An increase in algal growth resulting from increased nutrient loadings can affect the food webs of aquatic ecosystems, including the macrobenthic component. For example, increased productivity of periphyton in small streams will shift the macrobenthic community to one that is dominated by species, such as gastropod snails and other algal grazers and scrapers, that use algal mats for food and habitat.

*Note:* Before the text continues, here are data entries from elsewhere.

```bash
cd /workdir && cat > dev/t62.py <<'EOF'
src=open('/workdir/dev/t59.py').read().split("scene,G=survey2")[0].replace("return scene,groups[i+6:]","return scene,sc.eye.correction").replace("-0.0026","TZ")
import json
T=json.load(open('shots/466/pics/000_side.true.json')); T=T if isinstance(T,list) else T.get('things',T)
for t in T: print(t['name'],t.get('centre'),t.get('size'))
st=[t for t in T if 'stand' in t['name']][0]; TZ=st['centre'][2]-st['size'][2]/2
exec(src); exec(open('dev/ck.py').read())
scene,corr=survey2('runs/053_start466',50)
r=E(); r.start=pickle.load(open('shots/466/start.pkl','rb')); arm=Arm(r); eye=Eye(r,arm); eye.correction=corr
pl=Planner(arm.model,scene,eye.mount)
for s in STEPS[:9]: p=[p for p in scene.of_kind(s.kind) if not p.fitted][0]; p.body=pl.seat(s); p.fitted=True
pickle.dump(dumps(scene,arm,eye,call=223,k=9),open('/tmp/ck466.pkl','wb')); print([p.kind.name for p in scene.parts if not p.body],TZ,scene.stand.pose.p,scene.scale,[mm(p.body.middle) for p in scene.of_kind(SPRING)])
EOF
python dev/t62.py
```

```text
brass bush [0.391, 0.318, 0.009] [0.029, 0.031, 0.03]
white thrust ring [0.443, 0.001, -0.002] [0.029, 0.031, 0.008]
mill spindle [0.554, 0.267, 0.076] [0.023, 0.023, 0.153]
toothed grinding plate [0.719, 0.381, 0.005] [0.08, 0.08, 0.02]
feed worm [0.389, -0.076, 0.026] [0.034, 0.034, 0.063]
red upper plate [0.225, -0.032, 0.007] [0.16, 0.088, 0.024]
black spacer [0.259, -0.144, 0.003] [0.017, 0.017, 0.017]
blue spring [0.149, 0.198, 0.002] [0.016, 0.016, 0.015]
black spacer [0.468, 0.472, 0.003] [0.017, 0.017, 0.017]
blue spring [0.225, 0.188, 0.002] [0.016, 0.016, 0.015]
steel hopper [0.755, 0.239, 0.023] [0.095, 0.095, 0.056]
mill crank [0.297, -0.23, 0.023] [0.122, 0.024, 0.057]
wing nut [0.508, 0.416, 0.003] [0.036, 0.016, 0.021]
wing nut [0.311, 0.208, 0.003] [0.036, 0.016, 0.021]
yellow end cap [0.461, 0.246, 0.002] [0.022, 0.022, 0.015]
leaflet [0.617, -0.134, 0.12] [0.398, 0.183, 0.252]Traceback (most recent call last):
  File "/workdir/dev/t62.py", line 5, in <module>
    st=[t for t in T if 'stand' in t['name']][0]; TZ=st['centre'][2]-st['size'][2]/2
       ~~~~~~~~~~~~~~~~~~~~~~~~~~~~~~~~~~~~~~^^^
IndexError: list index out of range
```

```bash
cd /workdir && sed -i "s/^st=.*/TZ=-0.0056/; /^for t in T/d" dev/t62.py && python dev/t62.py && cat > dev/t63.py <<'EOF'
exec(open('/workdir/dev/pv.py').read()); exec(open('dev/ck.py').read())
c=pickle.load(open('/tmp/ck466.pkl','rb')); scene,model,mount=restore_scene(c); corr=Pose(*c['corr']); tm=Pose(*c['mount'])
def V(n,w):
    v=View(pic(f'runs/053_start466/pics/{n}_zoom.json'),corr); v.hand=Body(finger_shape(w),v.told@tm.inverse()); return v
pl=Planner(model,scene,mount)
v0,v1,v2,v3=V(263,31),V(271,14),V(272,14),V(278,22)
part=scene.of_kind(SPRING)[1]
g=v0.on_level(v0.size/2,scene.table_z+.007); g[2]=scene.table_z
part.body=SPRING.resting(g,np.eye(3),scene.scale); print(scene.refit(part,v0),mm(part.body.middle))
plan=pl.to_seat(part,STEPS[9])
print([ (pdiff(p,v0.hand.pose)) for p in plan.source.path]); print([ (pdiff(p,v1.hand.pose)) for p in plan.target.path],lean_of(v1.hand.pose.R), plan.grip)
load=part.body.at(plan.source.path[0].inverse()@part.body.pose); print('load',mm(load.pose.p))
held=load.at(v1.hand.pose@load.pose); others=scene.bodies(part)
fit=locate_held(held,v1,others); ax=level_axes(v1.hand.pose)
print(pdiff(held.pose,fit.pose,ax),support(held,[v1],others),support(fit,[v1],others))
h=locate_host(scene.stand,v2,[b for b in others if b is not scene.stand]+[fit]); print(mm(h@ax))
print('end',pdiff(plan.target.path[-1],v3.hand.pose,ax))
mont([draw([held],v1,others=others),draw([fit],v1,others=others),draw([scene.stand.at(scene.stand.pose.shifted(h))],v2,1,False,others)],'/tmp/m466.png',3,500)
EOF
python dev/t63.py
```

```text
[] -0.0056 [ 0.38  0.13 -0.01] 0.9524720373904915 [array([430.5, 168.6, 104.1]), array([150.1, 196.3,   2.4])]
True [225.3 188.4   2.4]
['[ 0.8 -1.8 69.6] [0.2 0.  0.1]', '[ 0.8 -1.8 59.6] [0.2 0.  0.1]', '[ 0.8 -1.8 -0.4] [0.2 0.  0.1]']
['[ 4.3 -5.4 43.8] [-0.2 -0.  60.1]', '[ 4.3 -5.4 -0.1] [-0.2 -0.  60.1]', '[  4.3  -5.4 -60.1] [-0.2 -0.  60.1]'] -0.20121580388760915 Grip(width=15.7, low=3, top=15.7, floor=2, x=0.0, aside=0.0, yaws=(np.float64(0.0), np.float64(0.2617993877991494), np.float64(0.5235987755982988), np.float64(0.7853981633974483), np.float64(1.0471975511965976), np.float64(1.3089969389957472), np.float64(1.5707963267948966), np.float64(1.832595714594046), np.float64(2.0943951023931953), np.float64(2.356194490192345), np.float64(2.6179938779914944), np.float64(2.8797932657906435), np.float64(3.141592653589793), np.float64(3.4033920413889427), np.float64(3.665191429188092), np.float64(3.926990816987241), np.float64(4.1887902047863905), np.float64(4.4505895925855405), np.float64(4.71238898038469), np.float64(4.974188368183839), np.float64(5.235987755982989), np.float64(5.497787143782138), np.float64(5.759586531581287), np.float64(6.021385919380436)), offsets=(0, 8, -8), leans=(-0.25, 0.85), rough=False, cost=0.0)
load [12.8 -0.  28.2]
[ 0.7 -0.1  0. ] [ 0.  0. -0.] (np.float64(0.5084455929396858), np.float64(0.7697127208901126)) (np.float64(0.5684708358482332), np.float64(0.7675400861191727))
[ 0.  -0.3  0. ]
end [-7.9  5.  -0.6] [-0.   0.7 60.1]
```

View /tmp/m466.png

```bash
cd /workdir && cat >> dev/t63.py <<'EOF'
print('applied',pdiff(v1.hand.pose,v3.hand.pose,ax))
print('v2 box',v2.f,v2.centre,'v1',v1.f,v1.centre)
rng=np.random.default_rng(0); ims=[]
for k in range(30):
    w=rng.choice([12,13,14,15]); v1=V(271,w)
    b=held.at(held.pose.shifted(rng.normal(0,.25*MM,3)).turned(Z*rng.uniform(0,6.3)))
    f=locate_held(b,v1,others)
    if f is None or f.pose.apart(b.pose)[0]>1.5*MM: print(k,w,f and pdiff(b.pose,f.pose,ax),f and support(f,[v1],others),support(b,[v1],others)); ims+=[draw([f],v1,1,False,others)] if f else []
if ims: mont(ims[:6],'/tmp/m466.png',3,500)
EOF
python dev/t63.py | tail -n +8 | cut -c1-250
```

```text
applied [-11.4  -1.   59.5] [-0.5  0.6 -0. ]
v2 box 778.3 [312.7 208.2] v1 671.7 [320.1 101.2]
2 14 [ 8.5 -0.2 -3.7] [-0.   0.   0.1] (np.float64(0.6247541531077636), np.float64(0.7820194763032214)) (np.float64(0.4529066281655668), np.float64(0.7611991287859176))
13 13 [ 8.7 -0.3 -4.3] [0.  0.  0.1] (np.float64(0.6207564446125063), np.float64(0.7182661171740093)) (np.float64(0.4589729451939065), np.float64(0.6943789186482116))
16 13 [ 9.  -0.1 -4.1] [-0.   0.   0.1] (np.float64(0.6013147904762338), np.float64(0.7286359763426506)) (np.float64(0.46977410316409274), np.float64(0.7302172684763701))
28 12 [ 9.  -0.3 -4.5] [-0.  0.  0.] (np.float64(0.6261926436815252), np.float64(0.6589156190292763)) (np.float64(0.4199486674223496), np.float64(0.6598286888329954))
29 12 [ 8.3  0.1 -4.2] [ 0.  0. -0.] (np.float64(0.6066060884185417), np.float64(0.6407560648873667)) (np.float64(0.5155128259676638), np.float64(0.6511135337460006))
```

Increased algal growth also means increased algal decomposition and increased production of fine organic particles, which, in turn, may greatly increase the densities of filter-feeding macrobenthos, such as the larvae of black flies.
| Macroinvertebrate metric | Expected response to increased nutrients | Description |
|---|---|---|
| EPT taxa (RA or richness) | Decrease | Ephemeroptera (mayfly), Plecoptera (stonefly), and Trichoptera (caddisfly) larvae represent taxa that often decrease with increases in many types of stress, including nutrient enrichment (Klemm et al. 2003). |
| Mollusca and Crustacea (RA or richness) | Increase | Mollusks, such as gastropod snails and fingernail clams, and crustaceans, such as amphipods or isopods are tolerant of nutrient enrichment (Griffith et al. 2005). |
| Most dominant taxa (RA) | Increase | Reduced diversity and uneven distribution of individuals among taxa is characteristic of increased stress, including nutrient enrichment (Barbour et al. 1996). |
| Tanytarsini (RA or richness) | Decrease | This tribe of Chironomidae is generally considered intermediate in tolerance to stressors, such as nutrients (Deshon 1995). |
| Grazers and Scrapers (RA or richness) | Increase | Grazers and Scrapers feed on the increased algal production associated with nutrient enrichment (Barbour et al. 1999). |
| Sensitive species (RA or richness) | Decrease | Sensitive species decrease in response to increased stress, including nutrient enrichment (Miltner and Rankin 1998). |
| Tolerant species (RA) | Increase | More tolerant species may increase in abundance in response to decreases in sensitive species as result of nutrient enrichment (Miltner and Rankin 1998). |
Excess macrophytes or algae can alter habitats for both fish and macroinvertebrates by taking up space and altering substrate surfaces. Excess algae can contribute to turbidity, which interferes with sight-feeding fish (see Sediments module).
Site evidence that supports excluding nutrients as a candidate cause
There are no site observations that specifically provide evidence of the absence of nutrients. General reasons for excluding a candidate from the list are described in Step 2 of the Step-by-Step guide and in Tips for Listing Candidate Causes.
We strongly caution against using benchmarks of effects (e.g., water quality criteria) as evidence for excluding nutrients from your initial list of candidate causes, because different species have different nutrient requirements and different sites have different naturally occurring levels of nutrients.